By Paula Schlueter Ross
LCMS World Relief is providing $15,000 to help fund a bone-marrow transplant for a recently ordained pastor with the India Evangelical Lutheran Church (IELC).
Rev. R. Johnson, who is in his late 20s, was diagnosed with leukemia last summer, just as he was preparing to take on a major IELC mission project among Telugu-speaking people in southern India. Johnson is from the Telugu area and, as part of his three-year seminary “probation,” or practicum, had helped start several of the dozen or so Lutheran congregations worshiping there.
After his ordination, Johnson was to become director of a Telugu-based branch of the seminary, which was expected to train lay evangelists for the area. But he got sick, putting plans on hold, according to Dr. Herbert Hoefer, area director for India and Sri Lanka with LCMS World Mission.
“[Johnson] had been chosen, and trained, and sent,” said Hoefer, who described the young pastor as “quiet, very sincere, humble, but very dedicated and courageous.”
As the IELC’s first Telugu-speaking pastor, Johnson was “willing to take on a cutting-edge role” in the church body, Hoefer said, so it was hard for him — and for IELC and seminary leaders — to accept the notion that he might not be able to carry out the task.
When it was learned that Johnson needed a bone-marrow transplant, and that his brother was a “match” as a donor, IELC officials appealed to Hoefer for help covering the medical costs. Hoefer took the dilemma to Dr. Daniel Mattson, associate executive director for administration and planning with LCMS World Mission, and Mattson contacted Rev. Matthew Harrison, who heads LCMS World Relief. Harrison authorized the grant, which was added to $5,000 from donors in India and $2,000 from the U.S.-based India Mission Society, and Johnson began the procedure June 7 at a hospital in India.
In a June 2 e-mail to Hoefer, Johnson expressed his thanks and asked for continued prayers. Johnson wrote, “when I heard your good news, half of my sickness was healed. That is only because of your love and prayers. I am really happy and I do not know how to say thanks to you. I will be thankful to you ’til the end of my life.”
“One of the chief tasks of mission work is to be a beacon of hope in a darkening world — and that comes through so clearly in this,” said Mattson. “We gave him hope for a new and better life, and I think that’s really worthwhile.”
The gesture also was appreciated by IELC leaders, said Hoefer, and has strengthened the relationship between the two Lutheran church bodies.

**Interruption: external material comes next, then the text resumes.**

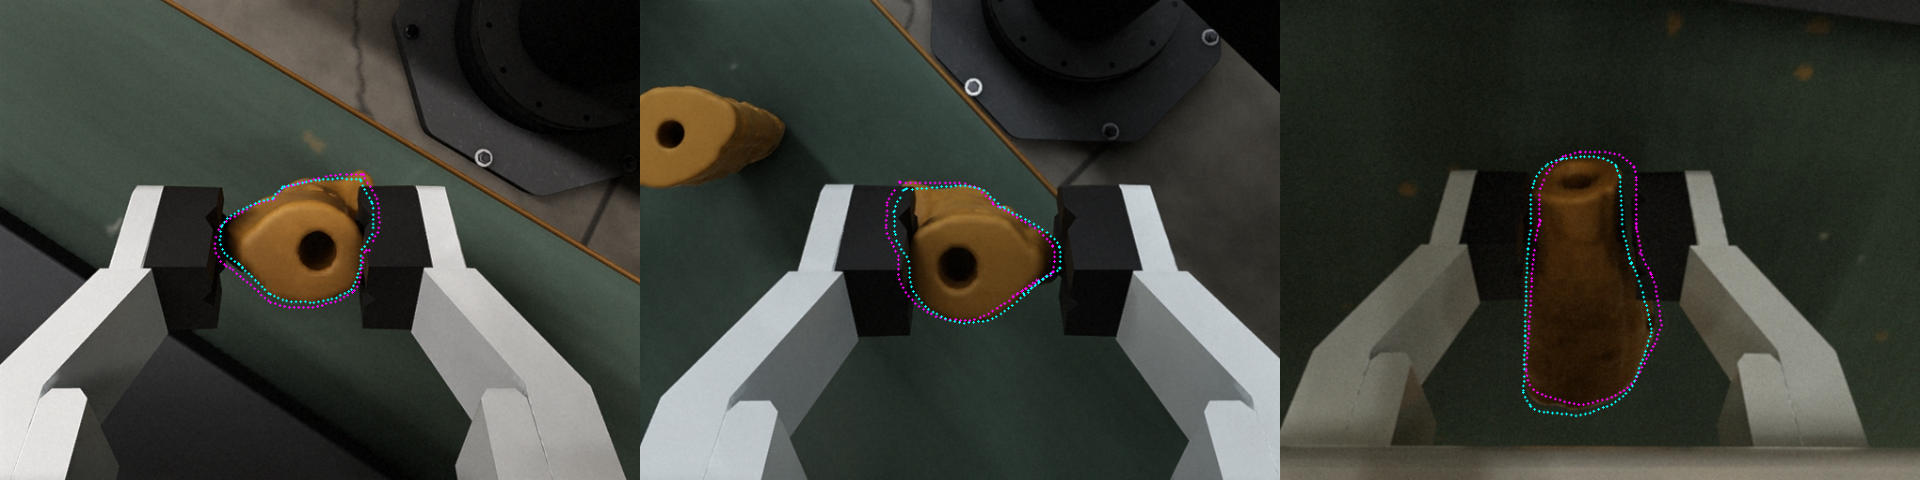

“For us to stand by and let [Johnson] die would have been unconscionable,” Hoefer said, and would have indicated to the IELC that “rules are more important than this [LCMS-IELC] partnership.”
Said Harrison: “Luther wrote that ‘faith is a living, mighty, active and mettlesome thing. It waits for no law to tell it to do good.’ [LCMS World Relief/Human Care] exists for these kind of circumstances. It’s what our donors and our church expect of us.”